Scientific classification
- Kingdom: Animalia
- Phylum: Chordata
- Class: Actinopterygii
- Order: Gobiiformes
- Family: Apogonidae
- Genus: Ostorhinchus
- Species: O. cookii
- Binomial name: Ostorhinchus cookii W. J. Macleay, 1881
- Synonyms: List Amia robusta Smith & Radcliffe, 1911; Apogon cookie MacLeay, 1881; Apogon cookii MacLeay, 1881; Apogon melanotaenia Regan, 1905; Apogon robusta Smith & Radcliffe, 1911; Apogon robustus Smith & Radcliffe, 1911;

= Ostorhinchus cookii =

- Authority: W. J. Macleay, 1881
- Conservation status: LC
- Synonyms: Amia robusta Smith & Radcliffe, 1911, Apogon cookie MacLeay, 1881, Apogon cookii MacLeay, 1881, Apogon melanotaenia Regan, 1905, Apogon robusta Smith & Radcliffe, 1911, Apogon robustus Smith & Radcliffe, 1911

Species of fish

Ostorhinchus cookii, common names Cook's cardinalfish, Cook's soldierfish, blackbanded cardinal, blackbanded cardinalfish, is a species of marine fish in the family Apogonidae.

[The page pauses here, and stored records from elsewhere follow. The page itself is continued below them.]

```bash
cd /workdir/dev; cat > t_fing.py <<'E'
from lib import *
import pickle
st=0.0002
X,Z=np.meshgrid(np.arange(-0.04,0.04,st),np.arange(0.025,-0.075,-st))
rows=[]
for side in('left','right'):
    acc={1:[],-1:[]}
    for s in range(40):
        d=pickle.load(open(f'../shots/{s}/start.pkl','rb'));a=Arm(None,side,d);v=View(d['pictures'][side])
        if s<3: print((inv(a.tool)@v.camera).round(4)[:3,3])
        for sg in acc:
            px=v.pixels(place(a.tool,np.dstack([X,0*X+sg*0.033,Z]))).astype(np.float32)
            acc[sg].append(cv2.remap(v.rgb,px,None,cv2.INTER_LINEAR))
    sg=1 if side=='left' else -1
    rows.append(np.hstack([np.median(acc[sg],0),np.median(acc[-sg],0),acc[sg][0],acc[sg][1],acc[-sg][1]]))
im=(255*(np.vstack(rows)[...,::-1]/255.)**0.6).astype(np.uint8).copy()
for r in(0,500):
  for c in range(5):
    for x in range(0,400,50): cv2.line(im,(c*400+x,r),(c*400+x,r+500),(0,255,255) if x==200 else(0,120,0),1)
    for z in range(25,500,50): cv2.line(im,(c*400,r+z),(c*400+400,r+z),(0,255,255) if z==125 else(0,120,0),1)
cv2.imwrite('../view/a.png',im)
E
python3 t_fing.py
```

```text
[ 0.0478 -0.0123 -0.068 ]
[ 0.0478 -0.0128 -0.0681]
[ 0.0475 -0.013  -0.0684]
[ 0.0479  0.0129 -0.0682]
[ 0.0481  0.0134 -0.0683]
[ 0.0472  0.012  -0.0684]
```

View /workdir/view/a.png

This species grows to a maximum length of 10 cm. It is a reef fish that is also used in the aquarium industry. Its distribution extends from the Red Sea and the Gulf of Oman south to KwaZulu Natal eastwards into the western Pacific from Japan to the Great Barrier Reef and New Caledonia. It has been reported to occur in Tonga and from Persian Gulf. This is a nocturnal species of rocky area sand coral reefs below the low water mark but no deeper than 10 m that spends the day near ledges. It lives solitarily or in small groups.

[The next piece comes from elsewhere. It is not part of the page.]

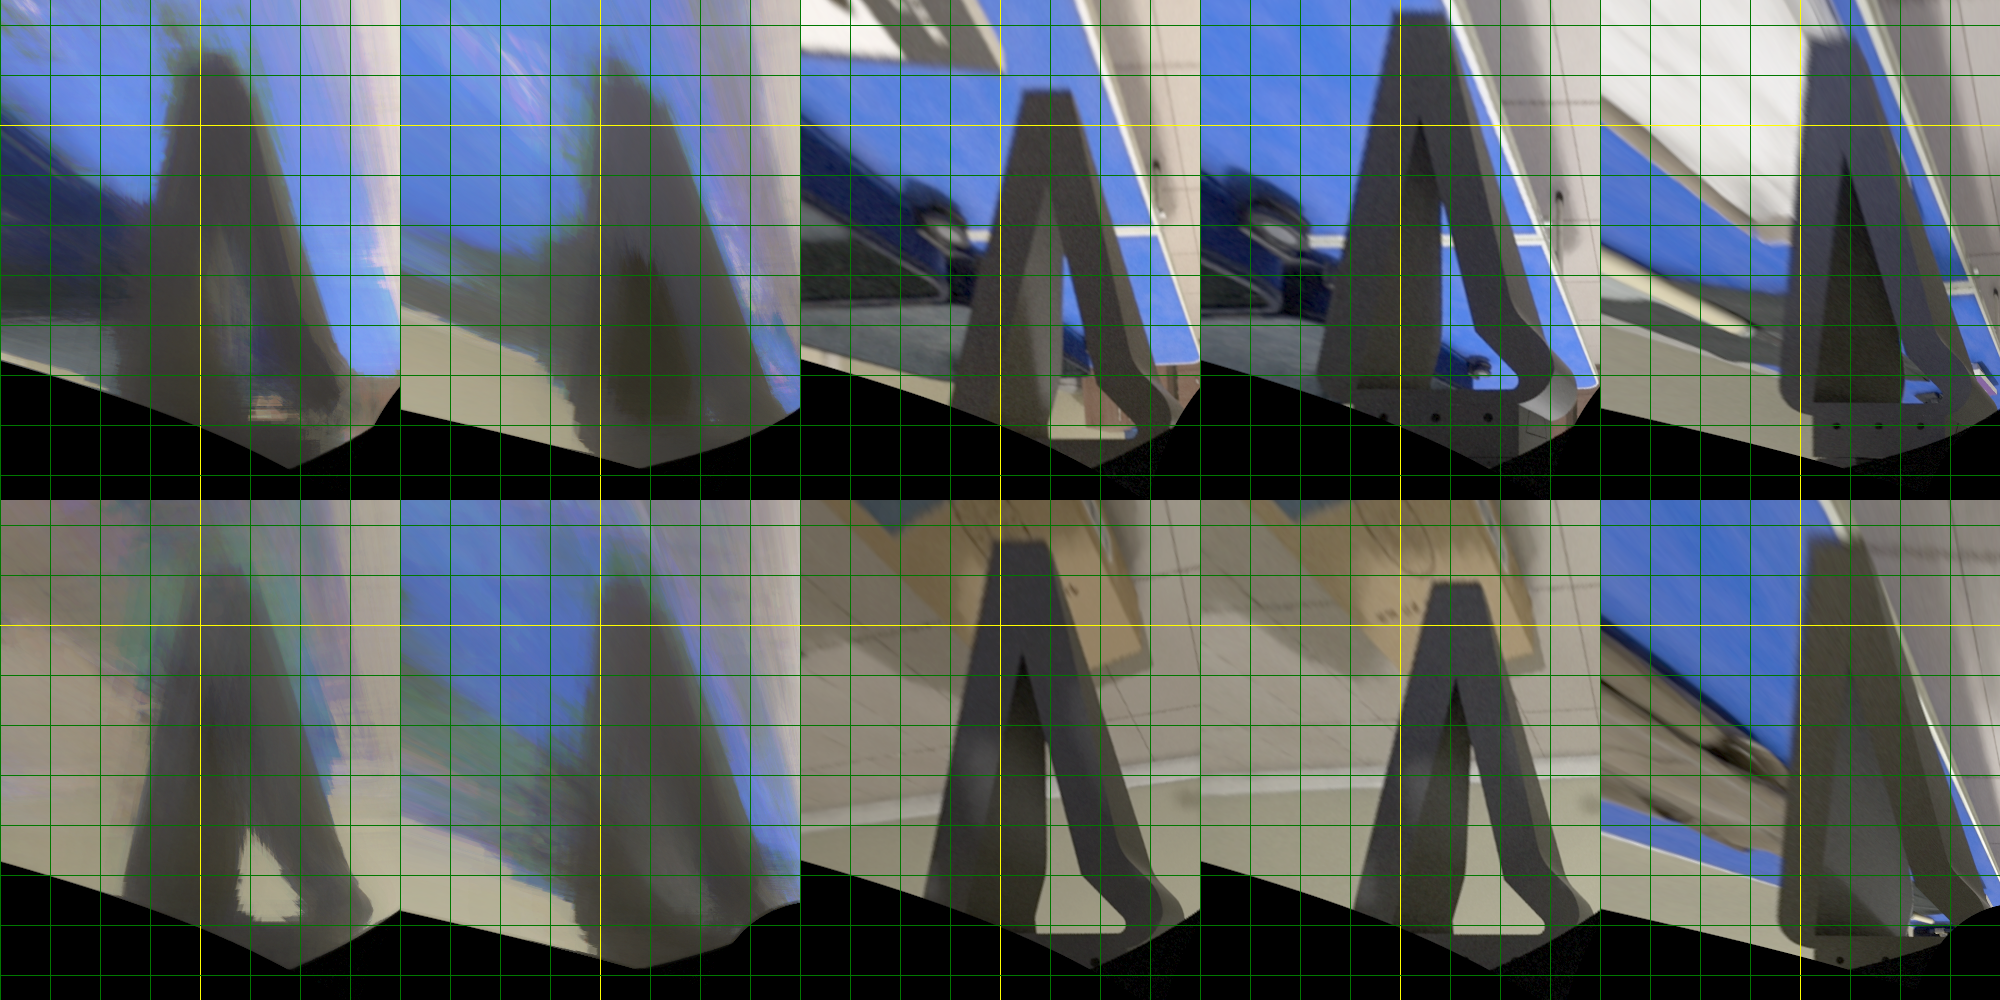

Macleay did not specify who the specific name honours but it is almost certainly Captain James Cook (1728-1779) the British explorer, navigator and cartographer. Cook named the type locality, the Endeavour River in Queensland after his ship, HMS Endeavour, after beaching there for repairs in 1770.